Ser y estar no son lo mismo. El cuerpo humano es una perfecta máquina muy bien calibrada para aguantar más carga de lo que pensamos y permitirnos vivir muchos años en las mejores condiciones.Tradicionalmente se ha dicho, que, para que eso sea así, nos debemos a dos motores principales que nos aportan lo más importante, el poder ser y el poder estar. Como ya todos sabemos, esos motores principales de nuestra biología son el corazón y el cerebro. Perfectamente asistidos por el resto de nuestros órganos vitales, esos dos centros neurálgicos nos permiten mantener el ritmo constante de bombeo de la sangre por nuestro cuerpo manteniéndolo vivo (estar), y, por otro lado, al margen de esa función que comparte con el corazón, el cerebro nos permite conformar nuestra identidad, la capacidad de relacionarnos con el entorno y, de hecho, percibir ese mismo entorno (ser). Todo ello hace que la vigilancia, el cuidado y los medios necesarios para que estos motores estén lo mejor de salud posible sean una prioridad médico sanitaria. Esto, entre otras disciplinas, se aplica a la que nos ocupa hoy, la de las personas que realizan el Curso de Técnico Superior en Imagen para el Diagnóstico en Madrid, por ejemplo.

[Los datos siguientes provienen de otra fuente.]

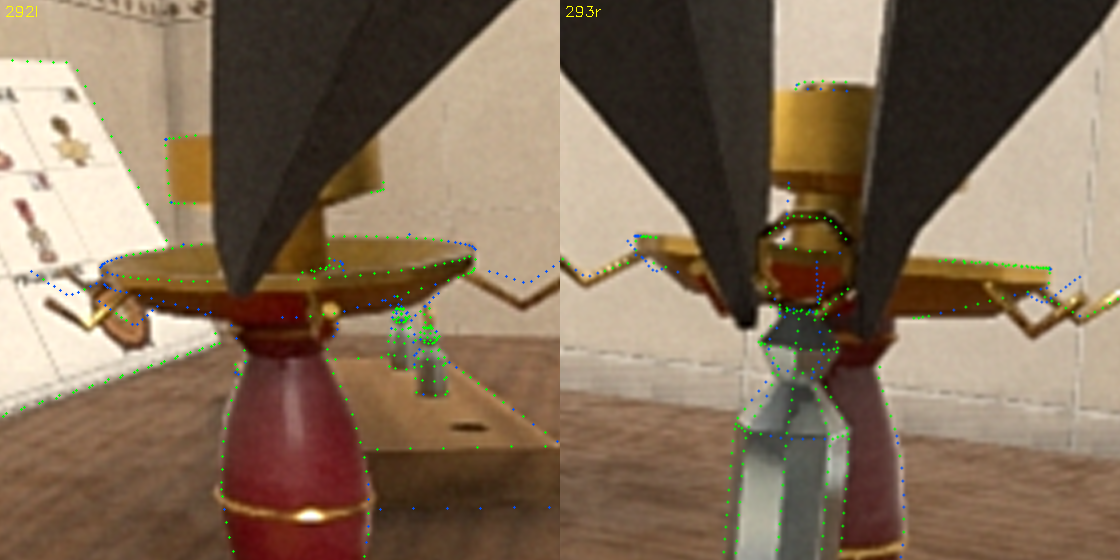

Ya hemos hablado, como bien sabéis los asiduos al blog de ITEP, muchas veces sobre la importancia de estos profesionales en el itinerario que hay, en la vida de un paciente, entre la detección de un problema de salud y el inicio del proceso que puede llevarle a su curación. La realización de pruebas, como las que domina el Técnico Superior en Imagen para el Diagnóstico, pueden aportar información definitoria para determinar qué está sucediendo en el lugar estudiado. Pero, además, la tecnología actual ha permitido que esa información sea cada vez más exacta y definitiva.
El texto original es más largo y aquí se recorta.